Le passé de l’eau dans l’avenir : une conversation avec Kevin Lane

Le passé de l’eau dans l’avenir : une conversation avec Kevin Lane
  • Pérou

L’eau est l’une des ressources les plus précieuses aujourd’hui, non seulement parce qu’elle représente un pourcentage élevé des besoins quotidiens pour maintenir la santé des individus, mais aussi parce qu’elle est vitale pour assurer la production alimentaire dans les pratiques agricoles. Cependant, ces dernières années, la disponibilité de l’eau a diminué, provoquant ce que l’on appelle le stress hydrique mondial, sous l’effet du changement climatique et de la fonte des glaciers, qui affecte la quantité et la qualité de l’eau disponible. Selon la FAO, entre 2015 et 2020, le stress hydrique mondial est passé de 18,06 % à 18,23 %, avec de grandes disparités régionales. D’ici 2050, la population exposée au stress hydrique pourrait doubler, touchant un milliard de personnes supplémentaires, ce qui entraînerait des conflits et des risques pour la sécurité de l’eau.

Dans les régions montagneuses telles que les Andes et l’Asie centrale, les glaciers ont perdu une grande partie de leur volume, ce qui modifie les systèmes hydrologiques et augmente le risque d’inondation. À l’avenir, le déclin de ces ressources intensifiera les sécheresses, ce qui affectera la consommation, l’agriculture et l’énergie. D’où l’urgence d’adopter des stratégies innovantes pour contribuer à la conservation et à l’augmentation des réserves d’eau, ainsi qu’une gestion intégrée de l’eau impliquant la participation des populations.

 

Eclosio_Le passé de l'eau dans l'avenir : une conversation avec Kevin Lane Le travail de Kevin Lane, chercheur au CONICET, sur l’eau dans les Andes est une réponse à ce problème. Le vendredi 20 septembre dernier, Kevin a présenté la conférence « El Pasado del Agua en el Futuro: registro digital de represas prehispánicas en los Andes » (« Le passé de l’eau dans l’avenir : enregistrement numérique des barrages préhispaniques dans les Andes« ), à l’Universidad Nacional Agraria La Molina », sous l’égide du professeur Roberto Ugas et d’organisations partenaires telles que Eclosio et Diaconía. La présentation était basée sur l’expérience de Kevin et de son équipe, qui ont récupéré le barrage de Ricococha Alta. Cette structure, construite par les Huaylas et récupérée par les Incas, a été un élément clé face aux phénomènes climatiques qui ont asséché les Andes à cette époque. Sa réhabilitation a été réalisée avec des techniques locales et des géomembranes, ce qui permet d’alimenter en eau les communautés de la Cordillera Negra, où il n’y a pas de glaciers. Kevin Lane souligne que ces barrages préhispaniques, moins chers et plus résistants aux tremblements de terre que les barrages modernes, offrent des solutions au changement climatique et pourraient fournir de l’eau pour l’agriculture, en particulier pour les petits agriculteurs des Andes. De plus, leur réhabilitation permet de préserver le patrimoine archéologique et l’histoire des populations.

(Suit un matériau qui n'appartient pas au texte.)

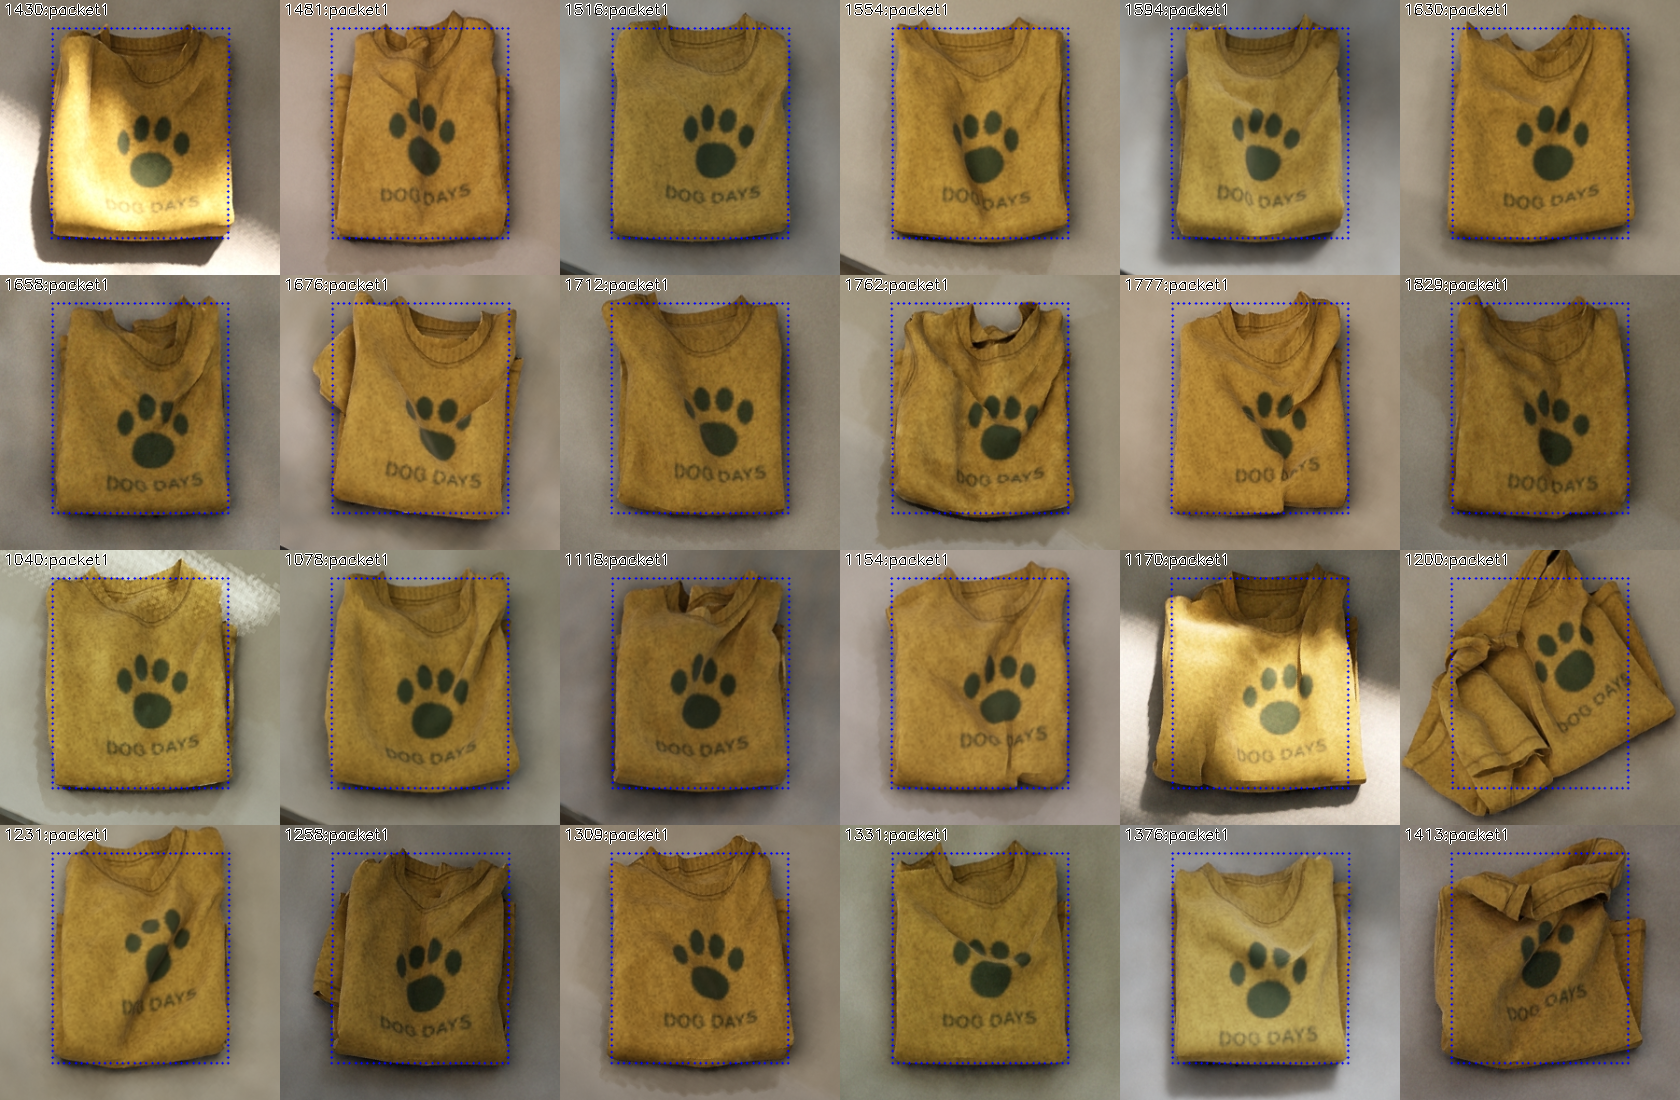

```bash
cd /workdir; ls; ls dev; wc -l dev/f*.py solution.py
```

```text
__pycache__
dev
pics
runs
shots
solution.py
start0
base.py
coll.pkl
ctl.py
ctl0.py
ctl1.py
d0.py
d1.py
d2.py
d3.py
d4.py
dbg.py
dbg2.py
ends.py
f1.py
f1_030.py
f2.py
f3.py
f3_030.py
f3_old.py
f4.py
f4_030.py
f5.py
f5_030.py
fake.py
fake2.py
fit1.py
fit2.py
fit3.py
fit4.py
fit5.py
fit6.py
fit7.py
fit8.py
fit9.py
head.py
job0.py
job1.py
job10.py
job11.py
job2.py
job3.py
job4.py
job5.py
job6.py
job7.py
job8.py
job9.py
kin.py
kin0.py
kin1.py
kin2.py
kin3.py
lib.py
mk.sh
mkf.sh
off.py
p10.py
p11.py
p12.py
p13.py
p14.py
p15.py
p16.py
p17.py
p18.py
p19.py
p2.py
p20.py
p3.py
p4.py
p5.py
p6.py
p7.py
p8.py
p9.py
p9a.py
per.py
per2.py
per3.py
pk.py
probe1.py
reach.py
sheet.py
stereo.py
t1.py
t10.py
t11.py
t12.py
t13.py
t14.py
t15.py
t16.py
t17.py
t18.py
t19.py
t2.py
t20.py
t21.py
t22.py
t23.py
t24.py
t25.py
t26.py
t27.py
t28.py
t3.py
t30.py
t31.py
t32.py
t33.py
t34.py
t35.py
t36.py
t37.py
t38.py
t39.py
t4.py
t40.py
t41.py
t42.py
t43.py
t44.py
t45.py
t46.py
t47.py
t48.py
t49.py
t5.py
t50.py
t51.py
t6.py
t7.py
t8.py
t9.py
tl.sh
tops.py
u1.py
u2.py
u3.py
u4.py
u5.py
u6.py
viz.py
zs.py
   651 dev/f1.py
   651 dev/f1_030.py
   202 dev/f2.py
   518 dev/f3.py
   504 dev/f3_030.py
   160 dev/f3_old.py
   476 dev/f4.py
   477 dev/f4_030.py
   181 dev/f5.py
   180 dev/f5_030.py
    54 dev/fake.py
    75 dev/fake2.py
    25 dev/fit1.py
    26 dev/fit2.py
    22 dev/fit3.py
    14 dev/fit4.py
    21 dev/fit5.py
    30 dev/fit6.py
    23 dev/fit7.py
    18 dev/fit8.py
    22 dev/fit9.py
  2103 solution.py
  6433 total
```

Kevin souligne également que la récupération de ce qu’il appelle la « capacité installée » est une forme de résistance à l’idée actuelle de la modernité, où le béton, « le roi ciment », occupe une place centrale pour les populations et, surtout, pour les décideurs politiques. Des programmes comme Sierra Azul ont construit des barrages en béton « modernes » afin de fournir plus d’eau aux communautés, mais les résultats de leur durabilité n’ont pas été encourageants. À cet égard, M. Alberto Gutiérrez Enciso, chef du bureau de la planification, du budget et du suivi de Sierra Azul, qui a participé à la présentation, a déclaré que le programme s’efforçait d’intégrer les barrages préhispaniques dans sa planification et qu’il était ouvert au dialogue avec ces expériences. Laureano Del Castillo, président de l’Institut pour la promotion de la gestion de l’eau IPROGA, également intervenant, a évoqué la nécessité de changer notre regard sur le patrimoine archéologique, comme les terrasses, qui devraient être intégrées au paysage et à l’activité humaine, au lieu d’être des lieux intangibles. Selon M. Laureano, cela implique une vision plus holistique et transdisciplinaire de la gestion de l’eau.

Enfin, les étudiants, les enseignants et le grand public qui ont assisté à la conférence ont montré un grand intérêt pour le sujet et ont réaffirmé l’importance de poursuivre les recherches pour comprendre la contribution de la réhabilitation des barrages à la santé de l’eau et à la reconfiguration des écosystèmes.